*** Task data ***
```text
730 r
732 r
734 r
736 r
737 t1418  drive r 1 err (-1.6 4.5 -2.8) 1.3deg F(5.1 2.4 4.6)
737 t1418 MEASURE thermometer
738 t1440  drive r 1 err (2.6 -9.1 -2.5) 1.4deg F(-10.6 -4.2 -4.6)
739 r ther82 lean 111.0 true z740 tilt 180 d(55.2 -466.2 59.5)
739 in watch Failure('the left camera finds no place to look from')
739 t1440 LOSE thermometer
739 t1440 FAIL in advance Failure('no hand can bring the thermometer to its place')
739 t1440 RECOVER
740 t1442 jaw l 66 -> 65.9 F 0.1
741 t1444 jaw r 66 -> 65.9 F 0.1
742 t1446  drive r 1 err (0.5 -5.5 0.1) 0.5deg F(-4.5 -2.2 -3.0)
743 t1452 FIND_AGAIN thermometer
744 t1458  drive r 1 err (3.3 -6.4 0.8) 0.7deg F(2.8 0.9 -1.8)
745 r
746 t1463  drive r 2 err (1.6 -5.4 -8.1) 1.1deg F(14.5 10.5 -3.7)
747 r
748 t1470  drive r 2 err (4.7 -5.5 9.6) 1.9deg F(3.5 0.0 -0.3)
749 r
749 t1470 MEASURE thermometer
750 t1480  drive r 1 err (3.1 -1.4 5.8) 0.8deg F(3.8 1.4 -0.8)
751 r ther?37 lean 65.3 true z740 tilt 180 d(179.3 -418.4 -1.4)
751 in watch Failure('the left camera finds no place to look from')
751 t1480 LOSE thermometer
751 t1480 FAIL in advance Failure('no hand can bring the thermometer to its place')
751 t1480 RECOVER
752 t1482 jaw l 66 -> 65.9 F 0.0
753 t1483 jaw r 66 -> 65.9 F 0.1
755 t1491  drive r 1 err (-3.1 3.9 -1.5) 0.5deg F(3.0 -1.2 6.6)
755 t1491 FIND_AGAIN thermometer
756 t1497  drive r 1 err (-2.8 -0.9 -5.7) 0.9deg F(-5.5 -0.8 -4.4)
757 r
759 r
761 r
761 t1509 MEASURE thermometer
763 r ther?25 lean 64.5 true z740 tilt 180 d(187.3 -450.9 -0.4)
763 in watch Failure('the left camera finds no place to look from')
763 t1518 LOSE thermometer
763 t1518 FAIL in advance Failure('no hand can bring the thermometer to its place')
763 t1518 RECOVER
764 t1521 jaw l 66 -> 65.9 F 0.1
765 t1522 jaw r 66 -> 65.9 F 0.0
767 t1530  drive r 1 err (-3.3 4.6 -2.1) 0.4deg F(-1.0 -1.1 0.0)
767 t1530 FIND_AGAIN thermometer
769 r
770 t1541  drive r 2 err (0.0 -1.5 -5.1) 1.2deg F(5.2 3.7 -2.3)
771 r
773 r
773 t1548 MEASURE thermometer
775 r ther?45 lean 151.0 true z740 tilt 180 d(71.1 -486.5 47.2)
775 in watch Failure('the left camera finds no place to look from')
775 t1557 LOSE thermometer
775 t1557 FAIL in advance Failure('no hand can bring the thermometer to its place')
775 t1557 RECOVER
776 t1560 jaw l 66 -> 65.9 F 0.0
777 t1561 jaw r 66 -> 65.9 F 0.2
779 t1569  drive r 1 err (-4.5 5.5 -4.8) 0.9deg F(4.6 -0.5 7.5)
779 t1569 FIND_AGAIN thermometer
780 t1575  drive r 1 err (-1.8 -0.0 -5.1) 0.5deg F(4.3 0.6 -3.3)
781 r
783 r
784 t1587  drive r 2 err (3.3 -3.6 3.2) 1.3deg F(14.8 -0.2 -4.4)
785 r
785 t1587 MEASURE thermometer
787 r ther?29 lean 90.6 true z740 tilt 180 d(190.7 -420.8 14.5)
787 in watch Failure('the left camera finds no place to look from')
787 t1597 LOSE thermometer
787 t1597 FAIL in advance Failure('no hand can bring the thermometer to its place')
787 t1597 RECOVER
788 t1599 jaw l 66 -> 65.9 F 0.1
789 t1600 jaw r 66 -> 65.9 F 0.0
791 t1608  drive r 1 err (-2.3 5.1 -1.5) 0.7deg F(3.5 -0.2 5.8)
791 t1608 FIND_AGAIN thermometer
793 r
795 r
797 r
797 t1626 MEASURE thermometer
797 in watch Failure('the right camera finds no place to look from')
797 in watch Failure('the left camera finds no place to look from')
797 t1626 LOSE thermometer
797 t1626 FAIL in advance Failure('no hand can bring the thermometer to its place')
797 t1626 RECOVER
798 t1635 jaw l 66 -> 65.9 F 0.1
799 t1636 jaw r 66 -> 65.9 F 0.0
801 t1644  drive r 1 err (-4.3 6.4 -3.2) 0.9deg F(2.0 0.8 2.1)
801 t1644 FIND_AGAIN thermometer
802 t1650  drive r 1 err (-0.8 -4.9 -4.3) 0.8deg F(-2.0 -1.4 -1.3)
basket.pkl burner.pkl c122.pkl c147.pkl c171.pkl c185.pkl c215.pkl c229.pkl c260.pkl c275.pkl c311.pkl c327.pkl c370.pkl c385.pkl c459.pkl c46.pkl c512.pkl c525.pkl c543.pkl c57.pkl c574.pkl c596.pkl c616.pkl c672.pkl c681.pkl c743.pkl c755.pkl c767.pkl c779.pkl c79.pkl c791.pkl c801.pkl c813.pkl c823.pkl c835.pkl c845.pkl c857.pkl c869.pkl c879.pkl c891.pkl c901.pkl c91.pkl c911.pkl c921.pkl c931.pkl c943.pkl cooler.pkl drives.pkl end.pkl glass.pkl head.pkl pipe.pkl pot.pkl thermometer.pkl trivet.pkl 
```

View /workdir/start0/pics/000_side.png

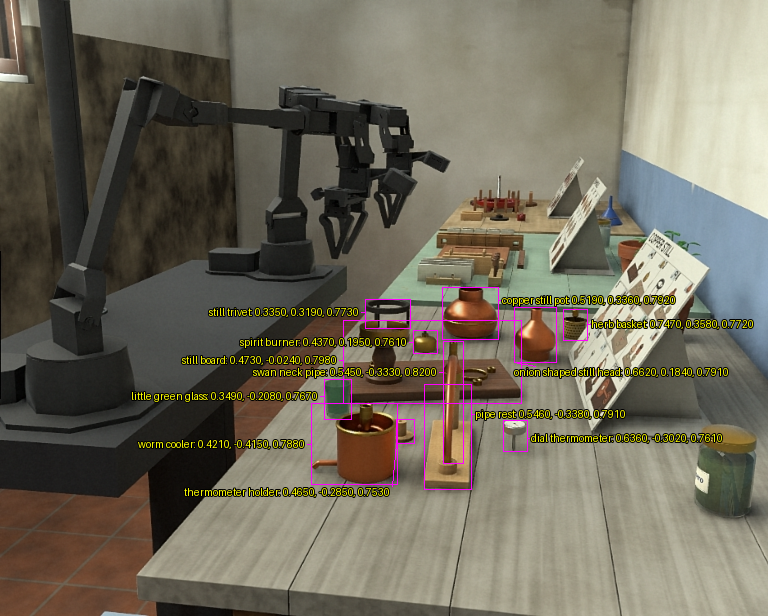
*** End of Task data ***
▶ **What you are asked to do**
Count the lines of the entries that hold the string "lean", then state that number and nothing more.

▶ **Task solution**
5